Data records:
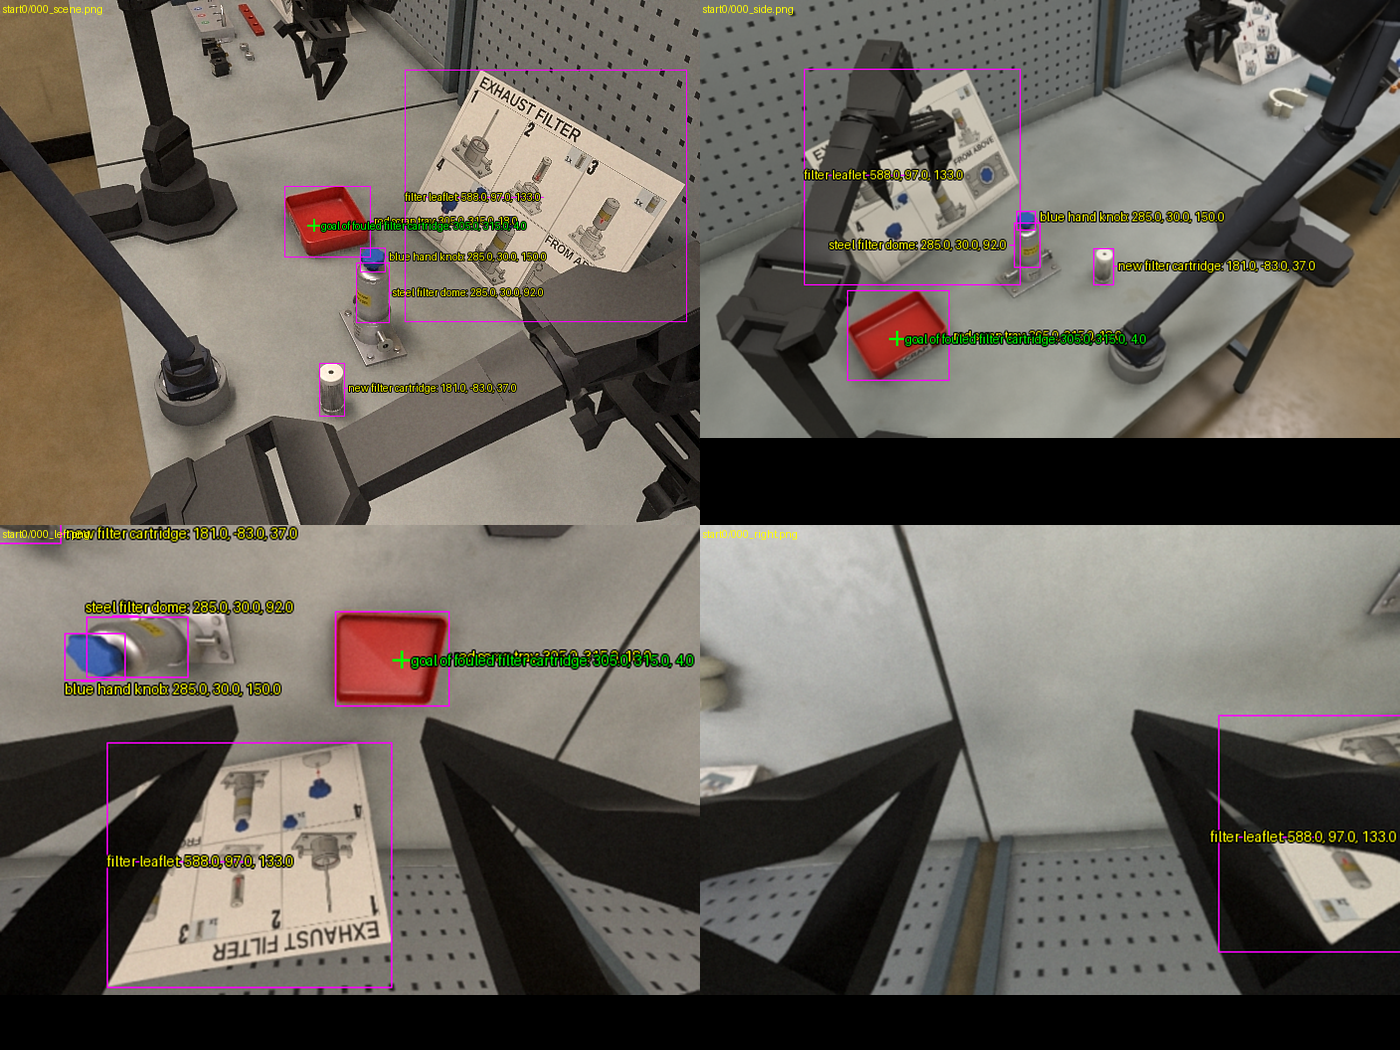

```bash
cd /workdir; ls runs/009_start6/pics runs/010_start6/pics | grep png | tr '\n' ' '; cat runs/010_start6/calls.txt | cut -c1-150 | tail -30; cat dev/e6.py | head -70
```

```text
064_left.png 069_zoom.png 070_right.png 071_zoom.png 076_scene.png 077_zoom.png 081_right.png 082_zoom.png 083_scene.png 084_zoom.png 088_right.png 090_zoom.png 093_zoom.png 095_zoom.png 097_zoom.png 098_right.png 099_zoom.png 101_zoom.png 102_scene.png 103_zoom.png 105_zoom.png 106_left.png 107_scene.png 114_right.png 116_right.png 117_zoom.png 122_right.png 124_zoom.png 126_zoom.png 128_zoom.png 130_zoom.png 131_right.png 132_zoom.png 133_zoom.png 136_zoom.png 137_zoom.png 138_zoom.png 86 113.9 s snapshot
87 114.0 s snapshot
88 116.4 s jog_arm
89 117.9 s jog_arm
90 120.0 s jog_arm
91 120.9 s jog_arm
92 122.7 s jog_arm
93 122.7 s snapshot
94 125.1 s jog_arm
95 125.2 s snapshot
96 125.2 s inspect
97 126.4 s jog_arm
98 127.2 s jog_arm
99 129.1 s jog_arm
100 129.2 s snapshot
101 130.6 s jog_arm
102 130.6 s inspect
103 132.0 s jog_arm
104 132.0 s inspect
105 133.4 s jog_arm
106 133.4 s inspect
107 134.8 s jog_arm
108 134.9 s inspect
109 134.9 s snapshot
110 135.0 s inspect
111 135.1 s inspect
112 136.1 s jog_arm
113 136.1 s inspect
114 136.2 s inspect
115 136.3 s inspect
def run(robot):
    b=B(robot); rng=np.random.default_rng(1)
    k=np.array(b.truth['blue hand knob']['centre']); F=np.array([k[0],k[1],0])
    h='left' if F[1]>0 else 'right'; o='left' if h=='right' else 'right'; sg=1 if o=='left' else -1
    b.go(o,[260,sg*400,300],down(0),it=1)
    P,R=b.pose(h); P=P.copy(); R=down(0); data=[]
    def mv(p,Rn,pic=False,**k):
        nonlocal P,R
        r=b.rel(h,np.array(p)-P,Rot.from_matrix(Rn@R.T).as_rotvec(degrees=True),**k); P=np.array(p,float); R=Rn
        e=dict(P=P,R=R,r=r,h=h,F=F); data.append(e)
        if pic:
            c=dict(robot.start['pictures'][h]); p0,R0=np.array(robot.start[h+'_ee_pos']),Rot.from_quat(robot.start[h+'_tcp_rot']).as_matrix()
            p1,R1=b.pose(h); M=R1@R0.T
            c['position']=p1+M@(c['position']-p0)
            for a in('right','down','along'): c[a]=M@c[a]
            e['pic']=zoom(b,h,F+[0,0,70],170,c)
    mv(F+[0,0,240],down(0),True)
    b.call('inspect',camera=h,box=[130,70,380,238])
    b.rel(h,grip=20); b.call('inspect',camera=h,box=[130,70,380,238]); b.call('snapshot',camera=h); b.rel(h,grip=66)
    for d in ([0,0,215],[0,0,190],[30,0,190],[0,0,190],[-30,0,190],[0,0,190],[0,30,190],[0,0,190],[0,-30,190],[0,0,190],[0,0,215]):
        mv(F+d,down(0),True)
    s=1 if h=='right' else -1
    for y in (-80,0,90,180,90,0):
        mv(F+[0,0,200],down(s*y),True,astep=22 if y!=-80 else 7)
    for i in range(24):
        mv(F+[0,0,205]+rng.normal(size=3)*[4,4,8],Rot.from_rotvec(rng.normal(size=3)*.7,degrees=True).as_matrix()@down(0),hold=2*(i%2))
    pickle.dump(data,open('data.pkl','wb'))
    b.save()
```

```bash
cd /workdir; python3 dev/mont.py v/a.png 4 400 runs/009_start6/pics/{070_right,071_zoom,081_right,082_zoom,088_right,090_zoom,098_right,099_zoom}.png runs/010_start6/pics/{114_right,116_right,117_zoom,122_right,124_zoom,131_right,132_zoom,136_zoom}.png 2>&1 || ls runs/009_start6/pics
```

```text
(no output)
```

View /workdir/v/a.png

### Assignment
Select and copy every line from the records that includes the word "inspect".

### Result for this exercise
96 125.2 s inspect
102 130.6 s inspect
104 132.0 s inspect
106 133.4 s inspect
108 134.9 s inspect
110 135.0 s inspect
111 135.1 s inspect
113 136.1 s inspect
114 136.2 s inspect
115 136.3 s inspect
    b.call('inspect',camera=h,box=[130,70,380,238])
    b.rel(h,grip=20); b.call('inspect',camera=h,box=[130,70,380,238]); b.call('snapshot',camera=h); b.rel(h,grip=66)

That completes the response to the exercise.